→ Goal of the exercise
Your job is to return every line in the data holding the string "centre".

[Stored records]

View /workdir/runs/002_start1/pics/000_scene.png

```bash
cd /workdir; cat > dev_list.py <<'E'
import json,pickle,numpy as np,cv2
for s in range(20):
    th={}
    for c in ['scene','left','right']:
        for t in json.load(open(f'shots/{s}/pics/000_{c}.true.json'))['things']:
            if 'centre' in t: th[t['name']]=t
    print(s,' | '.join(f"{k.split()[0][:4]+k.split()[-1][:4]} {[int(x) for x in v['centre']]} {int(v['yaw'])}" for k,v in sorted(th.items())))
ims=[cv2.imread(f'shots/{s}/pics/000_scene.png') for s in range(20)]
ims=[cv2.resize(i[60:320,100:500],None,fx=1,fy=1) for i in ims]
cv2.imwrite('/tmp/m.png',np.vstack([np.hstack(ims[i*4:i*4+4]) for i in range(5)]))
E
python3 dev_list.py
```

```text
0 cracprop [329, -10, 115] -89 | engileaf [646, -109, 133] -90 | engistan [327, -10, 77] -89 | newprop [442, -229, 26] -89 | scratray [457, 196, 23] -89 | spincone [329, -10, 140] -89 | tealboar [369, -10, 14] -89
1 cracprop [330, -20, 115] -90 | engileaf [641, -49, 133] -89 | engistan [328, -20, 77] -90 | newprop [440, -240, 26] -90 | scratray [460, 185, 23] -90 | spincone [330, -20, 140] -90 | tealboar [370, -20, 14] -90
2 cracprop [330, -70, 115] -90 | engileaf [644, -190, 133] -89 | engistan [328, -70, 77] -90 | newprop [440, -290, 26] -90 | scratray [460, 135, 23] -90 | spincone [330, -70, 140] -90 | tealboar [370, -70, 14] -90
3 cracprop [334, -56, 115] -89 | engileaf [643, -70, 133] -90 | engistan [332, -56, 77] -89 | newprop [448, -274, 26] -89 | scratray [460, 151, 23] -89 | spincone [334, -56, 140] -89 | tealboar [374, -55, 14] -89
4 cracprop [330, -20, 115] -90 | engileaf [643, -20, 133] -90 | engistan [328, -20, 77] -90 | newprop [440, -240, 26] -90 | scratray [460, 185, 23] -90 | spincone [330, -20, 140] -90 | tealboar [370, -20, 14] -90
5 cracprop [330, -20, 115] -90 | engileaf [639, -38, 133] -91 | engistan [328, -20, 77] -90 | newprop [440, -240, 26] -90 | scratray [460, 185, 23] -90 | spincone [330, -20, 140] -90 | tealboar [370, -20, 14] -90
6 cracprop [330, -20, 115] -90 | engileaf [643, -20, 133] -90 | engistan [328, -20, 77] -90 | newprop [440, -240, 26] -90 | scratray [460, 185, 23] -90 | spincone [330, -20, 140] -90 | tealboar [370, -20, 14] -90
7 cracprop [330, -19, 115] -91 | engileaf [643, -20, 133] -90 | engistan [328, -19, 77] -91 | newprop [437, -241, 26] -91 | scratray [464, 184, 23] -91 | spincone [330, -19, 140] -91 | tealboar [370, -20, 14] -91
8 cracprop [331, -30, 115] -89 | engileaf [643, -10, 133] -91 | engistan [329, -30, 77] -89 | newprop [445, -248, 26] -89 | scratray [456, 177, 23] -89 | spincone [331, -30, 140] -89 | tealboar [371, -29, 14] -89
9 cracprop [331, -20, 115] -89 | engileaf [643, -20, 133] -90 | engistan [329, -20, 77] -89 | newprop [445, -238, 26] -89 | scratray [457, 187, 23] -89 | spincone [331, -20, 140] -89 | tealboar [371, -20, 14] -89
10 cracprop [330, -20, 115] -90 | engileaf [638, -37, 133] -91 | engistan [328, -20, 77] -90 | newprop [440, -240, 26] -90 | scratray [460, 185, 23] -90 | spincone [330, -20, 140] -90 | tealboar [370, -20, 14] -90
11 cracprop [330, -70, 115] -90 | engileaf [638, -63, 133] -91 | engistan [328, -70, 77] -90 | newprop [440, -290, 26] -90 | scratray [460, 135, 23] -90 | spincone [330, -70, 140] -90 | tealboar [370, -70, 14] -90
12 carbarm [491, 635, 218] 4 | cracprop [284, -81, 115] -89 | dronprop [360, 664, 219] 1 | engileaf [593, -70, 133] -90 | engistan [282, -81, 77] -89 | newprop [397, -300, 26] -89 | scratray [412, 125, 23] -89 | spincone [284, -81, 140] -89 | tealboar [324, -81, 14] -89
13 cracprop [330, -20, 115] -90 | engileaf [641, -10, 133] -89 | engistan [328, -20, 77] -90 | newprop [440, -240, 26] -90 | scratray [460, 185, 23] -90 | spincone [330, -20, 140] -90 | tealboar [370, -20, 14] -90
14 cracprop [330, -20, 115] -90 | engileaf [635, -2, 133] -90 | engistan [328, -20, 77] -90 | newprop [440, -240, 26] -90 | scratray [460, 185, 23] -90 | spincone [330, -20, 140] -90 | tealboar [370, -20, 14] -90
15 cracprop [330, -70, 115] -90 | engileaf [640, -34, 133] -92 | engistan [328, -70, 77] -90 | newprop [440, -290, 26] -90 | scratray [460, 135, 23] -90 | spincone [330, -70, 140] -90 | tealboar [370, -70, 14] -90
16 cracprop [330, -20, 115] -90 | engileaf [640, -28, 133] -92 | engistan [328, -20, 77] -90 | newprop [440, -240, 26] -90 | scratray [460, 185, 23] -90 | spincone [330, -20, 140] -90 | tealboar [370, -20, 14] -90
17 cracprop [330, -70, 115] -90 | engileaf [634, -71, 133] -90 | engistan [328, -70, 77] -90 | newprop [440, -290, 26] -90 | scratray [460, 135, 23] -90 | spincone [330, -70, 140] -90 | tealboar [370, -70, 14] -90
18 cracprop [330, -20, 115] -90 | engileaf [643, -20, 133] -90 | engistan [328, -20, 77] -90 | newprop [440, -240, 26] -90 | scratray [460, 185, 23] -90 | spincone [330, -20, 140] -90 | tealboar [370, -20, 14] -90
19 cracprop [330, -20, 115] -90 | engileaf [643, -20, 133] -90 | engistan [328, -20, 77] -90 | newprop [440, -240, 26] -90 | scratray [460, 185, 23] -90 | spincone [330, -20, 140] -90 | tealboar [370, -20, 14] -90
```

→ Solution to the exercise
            if 'centre' in t: th[t['name']]=t
    print(s,' | '.join(f"{k.split()[0][:4]+k.split()[-1][:4]} {[int(x) for x in v['centre']]} {int(v['yaw'])}" for k,v in sorted(th.items())))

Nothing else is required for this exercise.